The mere achievement of formal "equal rights" without transforming
social relations, is extremely limited and leaves untouched the
fundamental roots of the oppression of women in capitalist society.
In the last period much of the supposed "improvements" related to
"positive discrimination" have, in fact, served as a vehicle for the
advancement of a layer of petty bourgeois careerists. In the last
decade or so, the voice of militant petty bourgeois feminism,
formerly so strident in its demands for "equality" (the right to have
women priests, managers and so on), has got less and less audible.
Why? Because, the middle-class feminists are largely getting what
they are asking for.
The bourgeoisie has made a bit of extra room for female managing
directors, judges, bankers, bureaucrats and priests. The promotion of
women in middle management has risen from perhaps 4 to 40 per cent of
the total over the past 20 years in the USA. 419 out of the Fortune
500 now have at least one woman on the board, and a third of them two
or more. The biggest companies are far better at promoting women than
those at the bottom end of the Fortune 500. So some women are doing
very nicely. These bourgeois and petty bourgeois careerists were
always in favour of the emancipation of women "one by one, commencing
with myself".
That is why we were always implacably opposed to bourgeois and
petty bourgeois feminism. It has nothing in common with the real
struggle for the emancipation of women which can only come about by
the overthrow of capitalism. Once these career women had solved their
personal "problem" within the confines of capitalism, they were quite
happy to forget about the 99 per cent of women who suffer the most
dreadful oppression and exploitation, while the erstwhile "feminists"

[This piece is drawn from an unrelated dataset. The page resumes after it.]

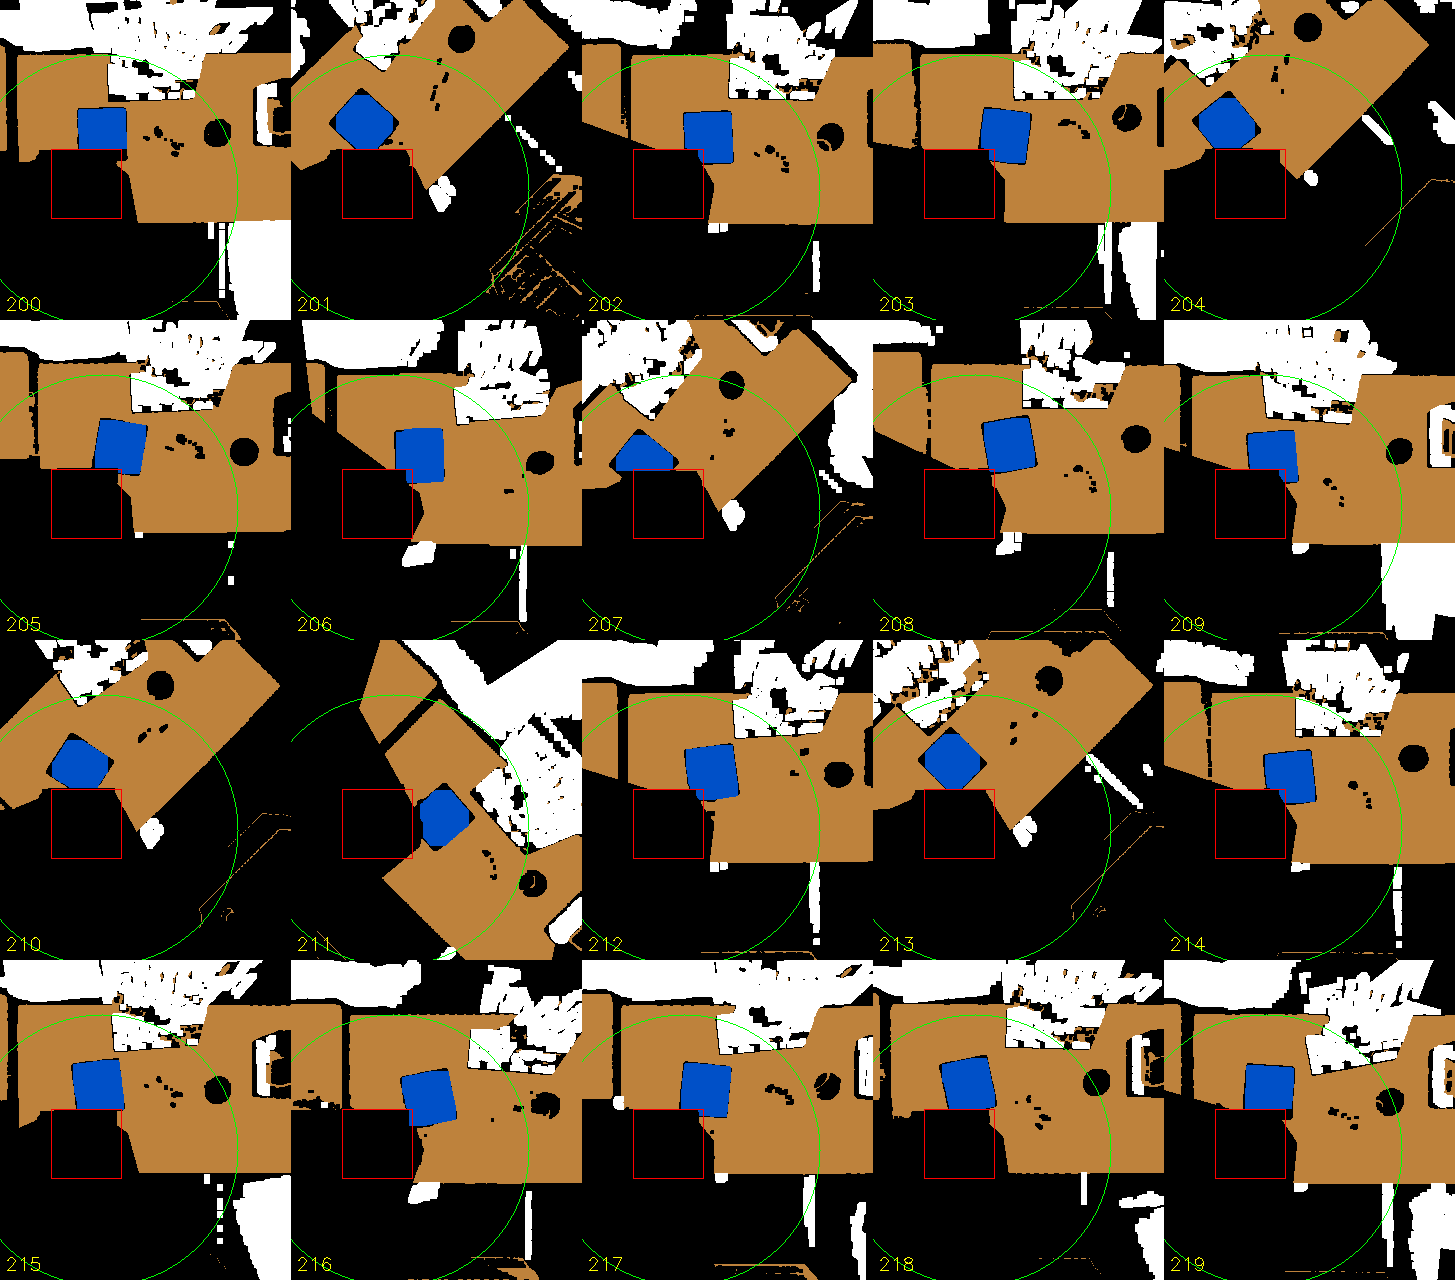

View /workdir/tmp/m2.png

join the ranks of the exploiters. A similar phenomenon has occurred
with the middle class blacks who have made a fortune out of the "race
relations industry" in recent years. The ruling class can always make
this kind of "concession" to a movement that does not threaten its
rule in any way.
We are not in favour of "positive discrimination", whether for
women, blacks or any other section. It is a petty bourgeois demand
that acts as a diversion from the fundamental roots of inequality. By
its very nature, the establishment of arbitrary quotas for women,
blacks, etc., serves as a vehicle for the advancement of a minority
of careerists which gives the impression that "something is being
done" while leaving the basic problem untouched. This method does not
provide a genuine answer to the problem of discrimination, but
provides a diversion and an exercise in tokenism. Moreover, it is
usually a method used by the bureaucracy to block the left and staff
leading committees, councils and parliaments with female or black
careerists and stooges. The clearest case of this is the USA, where
this method has been skillfully used by the bourgeoisie to defuse the
race issue by creating quite a big layer of black careerists. Middle
class blacks have used the fight against racism to set themselves up
with good, well paid jobs and then decide that it would be better for
them to be more "moderate" and "reasonable".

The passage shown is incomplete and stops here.